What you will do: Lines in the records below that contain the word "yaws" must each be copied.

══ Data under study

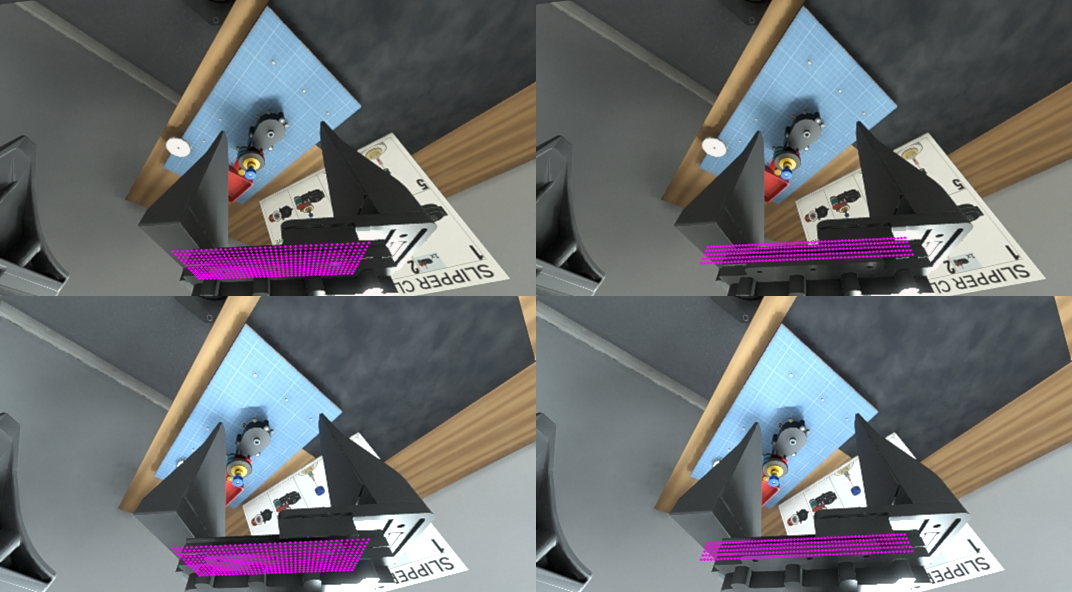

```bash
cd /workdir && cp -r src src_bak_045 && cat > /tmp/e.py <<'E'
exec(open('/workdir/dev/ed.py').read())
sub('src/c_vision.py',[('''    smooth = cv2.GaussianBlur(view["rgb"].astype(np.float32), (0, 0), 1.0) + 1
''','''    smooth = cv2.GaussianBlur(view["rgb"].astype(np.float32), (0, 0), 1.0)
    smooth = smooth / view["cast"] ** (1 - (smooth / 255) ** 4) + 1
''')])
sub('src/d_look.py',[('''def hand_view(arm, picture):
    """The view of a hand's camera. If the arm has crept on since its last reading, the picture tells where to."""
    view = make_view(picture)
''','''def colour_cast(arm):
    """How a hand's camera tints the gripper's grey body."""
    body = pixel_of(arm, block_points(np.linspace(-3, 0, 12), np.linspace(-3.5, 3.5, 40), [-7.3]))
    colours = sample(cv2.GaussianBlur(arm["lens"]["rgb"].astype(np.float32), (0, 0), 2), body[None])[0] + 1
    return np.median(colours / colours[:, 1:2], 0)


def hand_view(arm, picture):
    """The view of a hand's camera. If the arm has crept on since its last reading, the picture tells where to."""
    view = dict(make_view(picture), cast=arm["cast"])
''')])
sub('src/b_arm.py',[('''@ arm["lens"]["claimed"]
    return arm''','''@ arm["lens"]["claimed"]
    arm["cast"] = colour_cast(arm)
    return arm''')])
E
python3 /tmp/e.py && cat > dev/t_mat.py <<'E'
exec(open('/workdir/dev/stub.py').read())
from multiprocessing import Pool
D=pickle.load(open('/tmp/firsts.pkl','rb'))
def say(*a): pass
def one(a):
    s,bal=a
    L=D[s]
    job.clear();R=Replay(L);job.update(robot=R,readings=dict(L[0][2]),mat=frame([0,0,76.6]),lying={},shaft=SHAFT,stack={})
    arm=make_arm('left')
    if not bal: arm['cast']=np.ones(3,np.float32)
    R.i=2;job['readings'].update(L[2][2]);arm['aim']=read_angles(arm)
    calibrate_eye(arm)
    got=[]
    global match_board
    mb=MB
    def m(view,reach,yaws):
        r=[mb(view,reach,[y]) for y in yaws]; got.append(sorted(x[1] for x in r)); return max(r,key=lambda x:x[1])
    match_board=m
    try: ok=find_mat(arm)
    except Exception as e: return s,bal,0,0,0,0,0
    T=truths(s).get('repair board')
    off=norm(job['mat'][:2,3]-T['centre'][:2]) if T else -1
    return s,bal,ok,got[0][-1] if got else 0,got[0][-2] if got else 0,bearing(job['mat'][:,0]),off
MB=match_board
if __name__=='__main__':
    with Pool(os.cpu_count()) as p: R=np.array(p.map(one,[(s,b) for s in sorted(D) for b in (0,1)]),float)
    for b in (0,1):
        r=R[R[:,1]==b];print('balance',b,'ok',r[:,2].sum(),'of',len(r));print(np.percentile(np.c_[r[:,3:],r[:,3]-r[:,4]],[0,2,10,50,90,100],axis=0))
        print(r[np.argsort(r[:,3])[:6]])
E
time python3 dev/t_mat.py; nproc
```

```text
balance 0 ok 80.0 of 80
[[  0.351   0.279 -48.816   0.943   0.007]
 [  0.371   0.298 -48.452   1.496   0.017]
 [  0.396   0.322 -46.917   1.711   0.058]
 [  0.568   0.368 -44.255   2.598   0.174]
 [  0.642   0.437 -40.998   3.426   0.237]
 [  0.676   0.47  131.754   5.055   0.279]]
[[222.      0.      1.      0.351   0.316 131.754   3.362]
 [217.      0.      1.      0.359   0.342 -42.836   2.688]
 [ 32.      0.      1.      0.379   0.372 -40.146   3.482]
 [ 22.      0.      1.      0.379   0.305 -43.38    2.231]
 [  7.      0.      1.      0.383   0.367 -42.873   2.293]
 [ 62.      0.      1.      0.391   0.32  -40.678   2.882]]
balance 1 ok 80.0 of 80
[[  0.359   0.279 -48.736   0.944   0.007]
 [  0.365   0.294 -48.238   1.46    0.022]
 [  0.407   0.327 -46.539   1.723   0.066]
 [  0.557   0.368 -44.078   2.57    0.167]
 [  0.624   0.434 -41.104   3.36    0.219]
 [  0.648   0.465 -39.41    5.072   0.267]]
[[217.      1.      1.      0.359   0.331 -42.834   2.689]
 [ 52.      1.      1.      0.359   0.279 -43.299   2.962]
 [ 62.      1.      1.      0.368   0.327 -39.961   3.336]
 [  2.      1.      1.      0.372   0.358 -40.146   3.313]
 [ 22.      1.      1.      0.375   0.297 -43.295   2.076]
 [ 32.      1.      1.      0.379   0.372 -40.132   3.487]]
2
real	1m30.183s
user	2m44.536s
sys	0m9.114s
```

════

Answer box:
    def m(view,reach,yaws):
        r=[mb(view,reach,[y]) for y in yaws]; got.append(sorted(x[1] for x in r)); return max(r,key=lambda x:x[1])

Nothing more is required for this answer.